Y no es que deje de escribir, todos los días a las cinco de la mañana me levanto a escribir una página en mi diario, meditar, hacer yoga, salir a caminar con el Niche y preparar el desayuno, esas cosas que uno increíblemente hace aunque el cerebro comience a funcionar después de las diez de la mañana y el segundo café del día, solo para no terminar perdiendo la razón por el oficio de burócrata y tener mucho contacto con la realidad. Todas las noches escribo o corrijo religiosamente por una hora, corregir, esa especie de deporte nacional en mi planeta, que a veces se convierte en TOC. Lo dicho, no es que haya dejado de escribir, pero con La Gaticueva creo que estaba esperando el momento adecuado, ese ritual de sábado en que me daba cita con la pantalla, me sentaba decentemente a la mesa, con luz de día y taza de café al lado, en fin, ese momento de sentirse como escritor más o menos formalito y en personaje, ya saben, como los de los libros, qué les digo, una también tiene sus momentos de ilusión... y en buscar el momento adecuado se pasó un mes, hasta que en una actividad literaria en que estuve en esta semana, alguien se me acercó a saludar: ¡Harry! ¿qué tal?

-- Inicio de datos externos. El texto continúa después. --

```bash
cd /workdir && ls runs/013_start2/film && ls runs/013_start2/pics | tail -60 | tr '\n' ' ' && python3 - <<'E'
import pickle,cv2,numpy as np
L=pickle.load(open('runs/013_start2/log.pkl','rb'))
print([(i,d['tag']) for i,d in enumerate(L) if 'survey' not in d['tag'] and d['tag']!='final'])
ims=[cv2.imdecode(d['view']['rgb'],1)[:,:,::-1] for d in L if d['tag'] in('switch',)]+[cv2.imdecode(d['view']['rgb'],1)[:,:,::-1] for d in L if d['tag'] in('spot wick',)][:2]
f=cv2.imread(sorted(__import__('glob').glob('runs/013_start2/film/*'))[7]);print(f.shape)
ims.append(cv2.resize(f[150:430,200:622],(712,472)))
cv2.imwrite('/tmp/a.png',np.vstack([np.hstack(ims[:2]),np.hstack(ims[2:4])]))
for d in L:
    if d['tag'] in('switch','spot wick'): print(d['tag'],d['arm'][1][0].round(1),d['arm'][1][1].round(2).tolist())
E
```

Siempre leo 365 los sábados... y sin saber porqué me acordé de Papá Buck.
En algún lugar leí algo de Papá Buck, en el tiempo de la Cofradía de Bukowsky, cuando nos compartíamos las santas escrituras con Héctor, en algún lugar leí algo sobre esperar el tiempo perfecto para escribir, decía algo como que el tiempo perfecto para escribir no existía, si tenías que escribir escribías, aunque te hubieran cortado la luz, aunque no hubieras comido nada en todo el día, aunque no estuvieras seguro de si lo que ibas a escribir era bueno o simplemente te estabas engañando pensando que lo de escribir era tu oficio, simplemente te sentabas delante de la máquina de escribir y escribías, porque no podías no hacerlo. Si, de esas asociaciones mentales en mi planeta, que no sabes por qué autopista vino, pero que me hizo abrir de nuevo La Gaticueva, por el malsano gusto de compartir banalidades con los cibernautas desprevenidos.
Y al levantarme hoy a las cinco de la mañana, en lugar de escribir mi diario, meditar, hacer yoga y salir a caminar con el Niche, agarré un trapo y me puse a sacarle las telarañas a la Gaticueva, a ver si queda medio decente y quien sabe, tal vez este sea el inicio de un nuevo ritual de sábado, que de momento dejo hasta acá porque el Niche me ve con cara de: ¿Y al fin vamos a salir o qué? Y es que este perro, como yo, es un animal de rituales, por eso me simpatiza.